7. 3(t – 3) = 5(21 + 1)
Ans :
Given equation: 3(t – 3) = 5(21 + 1)
Step 1: Simplify both sides
- Left side:
- 3(t – 3) = 3t – 9
- Right side:
- 5(21 + 1) = 5 * 22 = 110
So the equation becomes: 3t – 9 = 110
Step 2: Isolate the variable t
- Add 9 to both sides:
- 3t – 9 + 9 = 110 + 9
- 3t = 119
Step 3: Solve for t
- Divide both sides by 3:
- 3t / 3 = 119 / 3
- t = 119/3
Therefore, the solution to the equation is t = 119/3.
8. 15(y – 4) – 2(y – 9) + 5(y + 6) = 0
Ans :
Given equation: 15(y – 4) – 2(y – 9) + 5(y + 6) = 0
Step 1: Expand the brackets
Multiply the terms inside the brackets by the corresponding coefficients: 15y – 60 – 2y + 18 + 5y + 30 = 0
Step 2: Combine like terms
Combine the like terms together: (15y – 2y + 5y) + (-60 + 18 + 30) = 0 18y – 12 = 0
Step 3: Isolate the variable
Add 12 to both sides: 18y – 12 + 12 = 0 + 12 18y = 12
Step 4: Solve for y
Divide both sides by 18: 18y / 18 = 12 / 18 y = 2/3
Therefore, the solution to the equation is y = 2/3.
9. 3(5z – 7) – 2(9z – 11) = 4(8z – 13) – 17
Ans :
Given equation: 3(5z – 7) – 2(9z – 11) = 4(8z – 13) – 17
Step 1: Expand the brackets
- Multiply the terms inside the brackets by the corresponding coefficients:
- 15z – 21 – 18z + 22 = 32z – 52 – 17
Step 2:
Combine the z terms and the constant terms separately on both sides:
- -3z + 1 = 32z – 69
Step 3: Isolate the variable
- Add 3z to both sides:
- -3z + 1 + 3z = 32z – 69 + 3z
- 1 = 35z – 69
- Add 69 to both sides:
- 1 + 69 = 35z – 69 + 69
- 70 = 35z
Step 4: Solve for z
- Divide both sides by 35:
- 70 / 35 = 35z / 35
- 2 = z
z = 2.
10. 0.25(4f – 3) = 0.05(10f – 9)
Ans :
Given equation: 0.25(4f – 3) = 0.05(10f – 9)
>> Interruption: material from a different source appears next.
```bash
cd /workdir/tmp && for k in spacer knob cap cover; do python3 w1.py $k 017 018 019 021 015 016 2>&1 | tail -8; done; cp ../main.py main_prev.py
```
Step 1: Simplify the decimals
To make the equation easier to work with, let’s multiply both sides by 100 to eliminate the decimals: 100 * 0.25(4f – 3) = 100 * 0.05(10f – 9)
This simplifies to: 25(4f – 3) = 5(10f – 9)
Step 2: Expand the brackets
Multiply the terms inside the brackets by the corresponding coefficients: 100f – 75 = 50f – 45
Step 3: Combine like terms
Subtract 50f from both sides: 100f – 75 – 50f = 50f – 45 – 50f 50f – 75 = -45
Add 75 to both sides: 50f – 75 + 75 = -45 + 75 50f = 30
Step 4: Solve for f
Divide both sides by 50: 50f / 50 = 30 / 50 f = 3/5
Therefore, the solution to the equation is f = 3/5.